Friday, June 13, 2014

The Kvikk Lunsj Tur

My son tells me that what I will miss most about Norway is Kvikk Lunsj, a candy bar that is remarkably similar to an American brand that rhymes with Chit-Chat.  I believe KvikkLunsj is better and that in a blind taste test I could distinguish the two, but I am probably kidding myself.  In any case, I love them.  I really, really love them.  My family gave them to me in lieu of a birthday cake because I love them so.

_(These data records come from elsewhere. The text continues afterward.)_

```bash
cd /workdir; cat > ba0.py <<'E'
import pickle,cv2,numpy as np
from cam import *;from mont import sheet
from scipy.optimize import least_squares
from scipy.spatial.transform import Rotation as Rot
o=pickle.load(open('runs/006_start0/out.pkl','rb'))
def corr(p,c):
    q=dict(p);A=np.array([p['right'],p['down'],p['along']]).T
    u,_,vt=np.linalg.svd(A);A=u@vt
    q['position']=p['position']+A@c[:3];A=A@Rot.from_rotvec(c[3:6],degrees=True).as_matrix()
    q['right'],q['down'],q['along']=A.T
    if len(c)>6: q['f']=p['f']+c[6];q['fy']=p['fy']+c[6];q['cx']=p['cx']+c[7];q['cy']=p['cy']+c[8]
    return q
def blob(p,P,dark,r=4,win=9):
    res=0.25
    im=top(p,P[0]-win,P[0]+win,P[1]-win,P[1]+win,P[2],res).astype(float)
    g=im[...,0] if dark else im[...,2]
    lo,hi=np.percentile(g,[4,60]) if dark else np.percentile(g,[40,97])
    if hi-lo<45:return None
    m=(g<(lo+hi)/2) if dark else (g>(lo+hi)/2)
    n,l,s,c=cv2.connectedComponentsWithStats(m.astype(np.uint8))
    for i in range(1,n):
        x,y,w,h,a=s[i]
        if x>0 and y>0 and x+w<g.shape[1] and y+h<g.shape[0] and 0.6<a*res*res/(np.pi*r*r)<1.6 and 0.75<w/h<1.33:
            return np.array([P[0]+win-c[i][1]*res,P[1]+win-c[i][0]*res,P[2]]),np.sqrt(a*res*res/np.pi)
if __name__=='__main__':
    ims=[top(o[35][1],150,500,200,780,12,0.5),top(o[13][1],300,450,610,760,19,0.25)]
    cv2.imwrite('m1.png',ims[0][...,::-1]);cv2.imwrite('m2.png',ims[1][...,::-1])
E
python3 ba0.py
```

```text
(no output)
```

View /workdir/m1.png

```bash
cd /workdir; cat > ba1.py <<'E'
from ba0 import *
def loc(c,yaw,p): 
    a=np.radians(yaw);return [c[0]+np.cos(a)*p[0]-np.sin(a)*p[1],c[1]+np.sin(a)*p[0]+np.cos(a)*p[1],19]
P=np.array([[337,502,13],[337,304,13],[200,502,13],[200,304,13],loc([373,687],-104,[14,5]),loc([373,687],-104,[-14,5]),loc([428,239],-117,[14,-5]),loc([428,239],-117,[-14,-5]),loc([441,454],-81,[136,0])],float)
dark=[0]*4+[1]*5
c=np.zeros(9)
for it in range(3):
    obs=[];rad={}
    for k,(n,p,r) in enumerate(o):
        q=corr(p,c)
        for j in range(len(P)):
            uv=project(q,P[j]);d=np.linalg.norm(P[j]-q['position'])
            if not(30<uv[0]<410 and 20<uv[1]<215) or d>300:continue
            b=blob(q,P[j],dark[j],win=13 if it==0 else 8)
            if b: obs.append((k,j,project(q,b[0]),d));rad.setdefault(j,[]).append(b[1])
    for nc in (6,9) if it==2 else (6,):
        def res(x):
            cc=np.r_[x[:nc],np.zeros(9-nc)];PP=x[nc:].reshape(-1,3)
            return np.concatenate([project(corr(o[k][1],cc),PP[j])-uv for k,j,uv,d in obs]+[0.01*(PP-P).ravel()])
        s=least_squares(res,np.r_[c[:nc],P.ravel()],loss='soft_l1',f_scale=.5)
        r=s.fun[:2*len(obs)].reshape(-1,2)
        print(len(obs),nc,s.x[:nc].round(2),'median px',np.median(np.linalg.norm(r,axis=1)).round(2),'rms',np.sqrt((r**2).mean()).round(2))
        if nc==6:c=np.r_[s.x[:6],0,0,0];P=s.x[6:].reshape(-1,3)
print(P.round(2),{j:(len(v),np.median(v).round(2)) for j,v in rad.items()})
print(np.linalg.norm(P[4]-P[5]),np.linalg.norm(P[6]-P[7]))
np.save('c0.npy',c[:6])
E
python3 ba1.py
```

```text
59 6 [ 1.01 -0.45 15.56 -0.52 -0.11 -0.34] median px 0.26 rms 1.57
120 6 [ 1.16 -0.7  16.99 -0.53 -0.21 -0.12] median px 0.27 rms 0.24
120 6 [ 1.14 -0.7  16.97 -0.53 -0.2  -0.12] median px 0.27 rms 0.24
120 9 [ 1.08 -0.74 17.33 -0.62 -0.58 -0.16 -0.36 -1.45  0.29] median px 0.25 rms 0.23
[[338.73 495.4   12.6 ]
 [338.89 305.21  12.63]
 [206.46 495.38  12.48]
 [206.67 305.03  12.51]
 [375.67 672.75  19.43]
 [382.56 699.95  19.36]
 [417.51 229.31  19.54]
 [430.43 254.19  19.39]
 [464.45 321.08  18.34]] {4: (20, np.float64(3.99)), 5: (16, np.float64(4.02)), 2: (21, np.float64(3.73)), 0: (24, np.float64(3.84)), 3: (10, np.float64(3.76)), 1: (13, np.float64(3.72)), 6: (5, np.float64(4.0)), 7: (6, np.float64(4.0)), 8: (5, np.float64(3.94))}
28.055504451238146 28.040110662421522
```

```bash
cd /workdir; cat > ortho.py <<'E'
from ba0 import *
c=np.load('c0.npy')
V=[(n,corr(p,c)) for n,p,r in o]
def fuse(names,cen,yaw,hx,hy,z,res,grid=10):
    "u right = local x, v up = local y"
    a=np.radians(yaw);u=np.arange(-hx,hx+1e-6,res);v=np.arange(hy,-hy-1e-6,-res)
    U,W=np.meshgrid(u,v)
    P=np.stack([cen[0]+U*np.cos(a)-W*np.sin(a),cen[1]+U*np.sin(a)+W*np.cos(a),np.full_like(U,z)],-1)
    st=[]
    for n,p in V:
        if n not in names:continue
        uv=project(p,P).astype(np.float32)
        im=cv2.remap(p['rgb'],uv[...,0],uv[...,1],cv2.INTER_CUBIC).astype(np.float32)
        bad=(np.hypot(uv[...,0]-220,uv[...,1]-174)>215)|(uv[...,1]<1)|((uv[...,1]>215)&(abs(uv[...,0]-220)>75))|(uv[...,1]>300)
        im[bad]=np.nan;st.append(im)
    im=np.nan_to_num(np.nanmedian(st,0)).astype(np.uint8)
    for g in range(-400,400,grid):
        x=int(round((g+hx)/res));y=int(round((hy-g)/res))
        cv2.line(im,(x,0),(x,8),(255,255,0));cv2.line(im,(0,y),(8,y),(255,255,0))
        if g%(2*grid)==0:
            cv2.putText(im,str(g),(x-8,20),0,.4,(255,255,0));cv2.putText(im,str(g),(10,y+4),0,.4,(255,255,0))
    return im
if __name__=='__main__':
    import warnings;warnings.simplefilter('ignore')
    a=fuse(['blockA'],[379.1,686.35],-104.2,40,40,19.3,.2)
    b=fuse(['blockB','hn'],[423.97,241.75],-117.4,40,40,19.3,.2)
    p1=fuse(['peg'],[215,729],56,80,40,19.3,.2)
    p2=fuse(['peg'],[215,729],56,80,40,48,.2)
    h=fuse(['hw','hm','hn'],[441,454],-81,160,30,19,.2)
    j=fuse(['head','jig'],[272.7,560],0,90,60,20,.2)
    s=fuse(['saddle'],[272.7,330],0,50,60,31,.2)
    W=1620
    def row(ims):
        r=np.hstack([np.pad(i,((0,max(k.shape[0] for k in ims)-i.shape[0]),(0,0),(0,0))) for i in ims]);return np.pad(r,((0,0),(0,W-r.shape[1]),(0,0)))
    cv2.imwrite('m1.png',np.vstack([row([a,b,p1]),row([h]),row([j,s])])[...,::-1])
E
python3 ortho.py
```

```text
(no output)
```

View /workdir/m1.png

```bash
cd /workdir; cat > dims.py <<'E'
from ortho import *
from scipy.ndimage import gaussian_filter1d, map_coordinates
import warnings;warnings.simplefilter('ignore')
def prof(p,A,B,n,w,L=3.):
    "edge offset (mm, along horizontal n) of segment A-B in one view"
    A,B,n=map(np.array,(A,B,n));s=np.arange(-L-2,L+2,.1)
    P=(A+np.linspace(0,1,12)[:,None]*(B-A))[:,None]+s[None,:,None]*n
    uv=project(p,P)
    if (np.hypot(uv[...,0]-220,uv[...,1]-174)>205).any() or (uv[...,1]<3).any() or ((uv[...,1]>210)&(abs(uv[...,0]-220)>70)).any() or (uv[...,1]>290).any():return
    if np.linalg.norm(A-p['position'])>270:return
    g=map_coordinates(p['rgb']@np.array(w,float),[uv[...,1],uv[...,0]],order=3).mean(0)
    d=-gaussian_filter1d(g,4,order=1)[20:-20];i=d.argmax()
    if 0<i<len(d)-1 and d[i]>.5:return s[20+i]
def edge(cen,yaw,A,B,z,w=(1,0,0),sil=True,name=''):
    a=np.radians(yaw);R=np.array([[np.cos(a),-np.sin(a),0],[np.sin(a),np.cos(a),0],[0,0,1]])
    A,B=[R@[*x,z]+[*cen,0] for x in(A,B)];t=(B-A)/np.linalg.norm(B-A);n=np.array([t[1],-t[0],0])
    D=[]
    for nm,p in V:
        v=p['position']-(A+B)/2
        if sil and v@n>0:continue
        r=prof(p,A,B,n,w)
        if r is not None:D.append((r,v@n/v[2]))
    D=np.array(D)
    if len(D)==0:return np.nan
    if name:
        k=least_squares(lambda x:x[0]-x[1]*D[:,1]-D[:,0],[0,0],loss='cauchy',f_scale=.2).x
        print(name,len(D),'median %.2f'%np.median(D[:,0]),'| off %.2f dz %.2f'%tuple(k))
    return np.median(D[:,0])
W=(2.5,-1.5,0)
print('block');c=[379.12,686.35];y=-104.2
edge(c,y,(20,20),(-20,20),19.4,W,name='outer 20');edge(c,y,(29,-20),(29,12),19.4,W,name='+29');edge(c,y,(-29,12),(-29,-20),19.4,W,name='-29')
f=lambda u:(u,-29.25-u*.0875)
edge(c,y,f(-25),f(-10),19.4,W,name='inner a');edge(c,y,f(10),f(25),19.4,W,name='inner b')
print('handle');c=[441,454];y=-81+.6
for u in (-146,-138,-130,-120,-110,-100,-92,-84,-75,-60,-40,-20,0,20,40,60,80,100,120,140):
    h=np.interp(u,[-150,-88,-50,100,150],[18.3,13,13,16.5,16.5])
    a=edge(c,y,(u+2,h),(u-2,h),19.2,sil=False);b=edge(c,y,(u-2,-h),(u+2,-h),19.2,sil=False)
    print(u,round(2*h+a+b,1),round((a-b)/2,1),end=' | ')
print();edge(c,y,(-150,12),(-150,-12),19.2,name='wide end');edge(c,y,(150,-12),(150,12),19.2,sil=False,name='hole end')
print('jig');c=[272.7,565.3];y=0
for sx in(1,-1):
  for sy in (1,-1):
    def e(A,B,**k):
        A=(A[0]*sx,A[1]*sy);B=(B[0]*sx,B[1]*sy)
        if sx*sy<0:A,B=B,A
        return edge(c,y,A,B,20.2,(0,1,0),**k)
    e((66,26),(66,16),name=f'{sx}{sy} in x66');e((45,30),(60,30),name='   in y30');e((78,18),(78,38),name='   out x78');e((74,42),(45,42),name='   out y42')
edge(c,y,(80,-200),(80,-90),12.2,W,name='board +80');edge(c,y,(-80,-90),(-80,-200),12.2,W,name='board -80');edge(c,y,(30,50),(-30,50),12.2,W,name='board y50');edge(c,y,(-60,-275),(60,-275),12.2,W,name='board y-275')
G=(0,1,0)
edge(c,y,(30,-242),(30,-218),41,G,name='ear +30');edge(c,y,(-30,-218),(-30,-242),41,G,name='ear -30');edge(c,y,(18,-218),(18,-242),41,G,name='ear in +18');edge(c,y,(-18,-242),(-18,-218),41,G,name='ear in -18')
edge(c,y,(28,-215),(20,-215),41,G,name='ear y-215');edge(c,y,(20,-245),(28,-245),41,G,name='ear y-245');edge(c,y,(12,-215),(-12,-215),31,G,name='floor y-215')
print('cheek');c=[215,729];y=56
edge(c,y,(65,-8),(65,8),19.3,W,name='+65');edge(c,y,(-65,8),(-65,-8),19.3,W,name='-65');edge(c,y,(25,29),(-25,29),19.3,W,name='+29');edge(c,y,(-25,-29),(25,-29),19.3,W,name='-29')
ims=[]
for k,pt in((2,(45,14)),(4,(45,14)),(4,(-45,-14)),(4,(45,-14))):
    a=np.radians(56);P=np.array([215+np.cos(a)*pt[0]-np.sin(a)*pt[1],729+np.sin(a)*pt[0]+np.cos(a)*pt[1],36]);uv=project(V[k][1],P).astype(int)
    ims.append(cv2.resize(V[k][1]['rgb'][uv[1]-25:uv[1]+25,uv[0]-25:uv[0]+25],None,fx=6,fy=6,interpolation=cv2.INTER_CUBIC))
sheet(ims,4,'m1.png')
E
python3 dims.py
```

They are not at all good for you.  They are not high quality chocolate.  They are junk food.  And I love them.

I tried my first Kvikk Lunsj because they’re a common snack on weekend ski trips.  You put one in your pocket with an orange and head out.  Kvikk Lunsj is far superior when consumed chilled.  “If this can keep skiers going, it can keep me going, right?” I rationalized that first time.  And then it became my standard backpack snack, my protection against a delayed flight or train or misreading the bus schedule. 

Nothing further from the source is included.